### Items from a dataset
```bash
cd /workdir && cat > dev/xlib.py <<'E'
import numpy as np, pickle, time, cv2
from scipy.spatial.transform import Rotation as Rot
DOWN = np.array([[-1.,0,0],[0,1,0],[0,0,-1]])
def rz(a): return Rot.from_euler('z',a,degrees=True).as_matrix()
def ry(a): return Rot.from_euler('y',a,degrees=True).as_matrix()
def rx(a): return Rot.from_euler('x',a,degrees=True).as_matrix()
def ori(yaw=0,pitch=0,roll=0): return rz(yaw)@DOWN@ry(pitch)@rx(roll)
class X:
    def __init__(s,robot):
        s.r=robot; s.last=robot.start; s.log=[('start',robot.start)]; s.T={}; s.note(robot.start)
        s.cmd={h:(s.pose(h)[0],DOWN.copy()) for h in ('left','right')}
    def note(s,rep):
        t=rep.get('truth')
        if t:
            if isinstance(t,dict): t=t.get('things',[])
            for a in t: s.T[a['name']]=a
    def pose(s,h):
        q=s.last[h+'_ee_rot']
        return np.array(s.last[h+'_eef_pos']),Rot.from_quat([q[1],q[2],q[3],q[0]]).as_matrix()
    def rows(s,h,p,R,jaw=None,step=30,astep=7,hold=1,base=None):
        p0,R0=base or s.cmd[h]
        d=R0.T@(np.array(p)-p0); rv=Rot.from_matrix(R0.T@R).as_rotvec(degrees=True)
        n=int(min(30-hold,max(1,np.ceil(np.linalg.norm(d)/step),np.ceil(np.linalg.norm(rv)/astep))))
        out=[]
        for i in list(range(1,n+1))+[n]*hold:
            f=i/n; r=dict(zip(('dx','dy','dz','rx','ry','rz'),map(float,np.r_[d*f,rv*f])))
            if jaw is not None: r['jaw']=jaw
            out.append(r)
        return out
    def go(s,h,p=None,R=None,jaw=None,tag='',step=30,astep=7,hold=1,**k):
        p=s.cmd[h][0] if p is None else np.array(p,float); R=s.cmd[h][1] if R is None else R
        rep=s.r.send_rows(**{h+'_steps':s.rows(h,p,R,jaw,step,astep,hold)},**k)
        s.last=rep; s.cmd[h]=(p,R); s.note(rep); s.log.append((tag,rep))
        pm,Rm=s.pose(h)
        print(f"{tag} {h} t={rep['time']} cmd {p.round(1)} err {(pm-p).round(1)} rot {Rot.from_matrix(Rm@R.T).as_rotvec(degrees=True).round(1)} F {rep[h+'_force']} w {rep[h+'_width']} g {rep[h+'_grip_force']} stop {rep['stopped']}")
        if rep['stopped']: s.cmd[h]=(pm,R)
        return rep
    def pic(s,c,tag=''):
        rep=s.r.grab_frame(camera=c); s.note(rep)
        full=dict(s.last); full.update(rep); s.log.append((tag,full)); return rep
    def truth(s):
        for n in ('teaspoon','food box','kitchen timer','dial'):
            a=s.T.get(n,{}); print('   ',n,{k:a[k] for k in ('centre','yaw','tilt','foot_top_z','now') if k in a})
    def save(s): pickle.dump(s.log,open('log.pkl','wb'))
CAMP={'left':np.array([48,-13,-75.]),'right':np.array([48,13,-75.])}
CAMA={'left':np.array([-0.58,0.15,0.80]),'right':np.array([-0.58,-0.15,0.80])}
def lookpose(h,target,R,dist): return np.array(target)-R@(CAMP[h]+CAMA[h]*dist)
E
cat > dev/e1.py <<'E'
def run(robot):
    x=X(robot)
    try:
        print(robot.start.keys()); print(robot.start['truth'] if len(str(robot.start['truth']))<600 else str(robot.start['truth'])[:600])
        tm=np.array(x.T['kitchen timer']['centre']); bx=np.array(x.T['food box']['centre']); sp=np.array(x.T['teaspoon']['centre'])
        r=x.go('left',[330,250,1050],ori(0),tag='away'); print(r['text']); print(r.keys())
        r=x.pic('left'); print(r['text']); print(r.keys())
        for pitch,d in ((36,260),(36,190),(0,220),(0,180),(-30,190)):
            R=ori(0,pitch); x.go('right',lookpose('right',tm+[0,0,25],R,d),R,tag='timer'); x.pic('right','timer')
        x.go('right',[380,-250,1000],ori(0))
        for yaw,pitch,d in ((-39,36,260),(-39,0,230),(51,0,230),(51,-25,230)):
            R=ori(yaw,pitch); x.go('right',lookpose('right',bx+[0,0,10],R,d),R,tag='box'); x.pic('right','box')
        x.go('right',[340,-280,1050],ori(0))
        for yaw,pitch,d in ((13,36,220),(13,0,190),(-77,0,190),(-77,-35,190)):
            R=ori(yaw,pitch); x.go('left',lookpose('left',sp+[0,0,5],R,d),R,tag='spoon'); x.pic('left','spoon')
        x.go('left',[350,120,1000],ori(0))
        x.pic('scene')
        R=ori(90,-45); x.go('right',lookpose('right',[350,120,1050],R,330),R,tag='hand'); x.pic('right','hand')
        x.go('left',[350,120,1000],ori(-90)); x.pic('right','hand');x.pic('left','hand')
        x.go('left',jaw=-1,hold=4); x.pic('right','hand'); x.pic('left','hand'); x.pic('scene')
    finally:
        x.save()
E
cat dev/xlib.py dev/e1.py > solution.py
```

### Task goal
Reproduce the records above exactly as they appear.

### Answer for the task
```bash
cd /workdir && cat > dev/xlib.py <<'E'
import numpy as np, pickle, time, cv2
from scipy.spatial.transform import Rotation as Rot
DOWN = np.array([[-1.,0,0],[0,1,0],[0,0,-1]])
def rz(a): return Rot.from_euler('z',a,degrees=True).as_matrix()
def ry(a): return Rot.from_euler('y',a,degrees=True).as_matrix()
def rx(a): return Rot.from_euler('x',a,degrees=True).as_matrix()
def ori(yaw=0,pitch=0,roll=0): return rz(yaw)@DOWN@ry(pitch)@rx(roll)
class X:
    def __init__(s,robot):
        s.r=robot; s.last=robot.start; s.log=[('start',robot.start)]; s.T={}; s.note(robot.start)
        s.cmd={h:(s.pose(h)[0],DOWN.copy()) for h in ('left','right')}
    def note(s,rep):
        t=rep.get('truth')
        if t:
            if isinstance(t,dict): t=t.get('things',[])
            for a in t: s.T[a['name']]=a
    def pose(s,h):
        q=s.last[h+'_ee_rot']
        return np.array(s.last[h+'_eef_pos']),Rot.from_quat([q[1],q[2],q[3],q[0]]).as_matrix()
    def rows(s,h,p,R,jaw=None,step=30,astep=7,hold=1,base=None):
        p0,R0=base or s.cmd[h]
        d=R0.T@(np.array(p)-p0); rv=Rot.from_matrix(R0.T@R).as_rotvec(degrees=True)
        n=int(min(30-hold,max(1,np.ceil(np.linalg.norm(d)/step),np.ceil(np.linalg.norm(rv)/astep))))
        out=[]
        for i in list(range(1,n+1))+[n]*hold:
            f=i/n; r=dict(zip(('dx','dy','dz','rx','ry','rz'),map(float,np.r_[d*f,rv*f])))
            if jaw is not None: r['jaw']=jaw
            out.append(r)
        return out
    def go(s,h,p=None,R=None,jaw=None,tag='',step=30,astep=7,hold=1,**k):
        p=s.cmd[h][0] if p is None else np.array(p,float); R=s.cmd[h][1] if R is None else R
        rep=s.r.send_rows(**{h+'_steps':s.rows(h,p,R,jaw,step,astep,hold)},**k)
        s.last=rep; s.cmd[h]=(p,R); s.note(rep); s.log.append((tag,rep))
        pm,Rm=s.pose(h)
        print(f"{tag} {h} t={rep['time']} cmd {p.round(1)} err {(pm-p).round(1)} rot {Rot.from_matrix(Rm@R.T).as_rotvec(degrees=True).round(1)} F {rep[h+'_force']} w {rep[h+'_width']} g {rep[h+'_grip_force']} stop {rep['stopped']}")
        if rep['stopped']: s.cmd[h]=(pm,R)
        return rep
    def pic(s,c,tag=''):
        rep=s.r.grab_frame(camera=c); s.note(rep)
        full=dict(s.last); full.update(rep); s.log.append((tag,full)); return rep
    def truth(s):
        for n in ('teaspoon','food box','kitchen timer','dial'):
            a=s.T.get(n,{}); print('   ',n,{k:a[k] for k in ('centre','yaw','tilt','foot_top_z','now') if k in a})
    def save(s): pickle.dump(s.log,open('log.pkl','wb'))
CAMP={'left':np.array([48,-13,-75.]),'right':np.array([48,13,-75.])}
CAMA={'left':np.array([-0.58,0.15,0.80]),'right':np.array([-0.58,-0.15,0.80])}
def lookpose(h,target,R,dist): return np.array(target)-R@(CAMP[h]+CAMA[h]*dist)
E
cat > dev/e1.py <<'E'
def run(robot):
    x=X(robot)
    try:
        print(robot.start.keys()); print(robot.start['truth'] if len(str(robot.start['truth']))<600 else str(robot.start['truth'])[:600])
        tm=np.array(x.T['kitchen timer']['centre']); bx=np.array(x.T['food box']['centre']); sp=np.array(x.T['teaspoon']['centre'])
        r=x.go('left',[330,250,1050],ori(0),tag='away'); print(r['text']); print(r.keys())
        r=x.pic('left'); print(r['text']); print(r.keys())
        for pitch,d in ((36,260),(36,190),(0,220),(0,180),(-30,190)):
            R=ori(0,pitch); x.go('right',lookpose('right',tm+[0,0,25],R,d),R,tag='timer'); x.pic('right','timer')
        x.go('right',[380,-250,1000],ori(0))
        for yaw,pitch,d in ((-39,36,260),(-39,0,230),(51,0,230),(51,-25,230)):
            R=ori(yaw,pitch); x.go('right',lookpose('right',bx+[0,0,10],R,d),R,tag='box'); x.pic('right','box')
        x.go('right',[340,-280,1050],ori(0))
        for yaw,pitch,d in ((13,36,220),(13,0,190),(-77,0,190),(-77,-35,190)):
            R=ori(yaw,pitch); x.go('left',lookpose('left',sp+[0,0,5],R,d),R,tag='spoon'); x.pic('left','spoon')
        x.go('left',[350,120,1000],ori(0))
        x.pic('scene')
        R=ori(90,-45); x.go('right',lookpose('right',[350,120,1050],R,330),R,tag='hand'); x.pic('right','hand')
        x.go('left',[350,120,1000],ori(-90)); x.pic('right','hand');x.pic('left','hand')
        x.go('left',jaw=-1,hold=4); x.pic('right','hand'); x.pic('left','hand'); x.pic('scene')
    finally:
        x.save()
E
cat dev/xlib.py dev/e1.py > solution.py
```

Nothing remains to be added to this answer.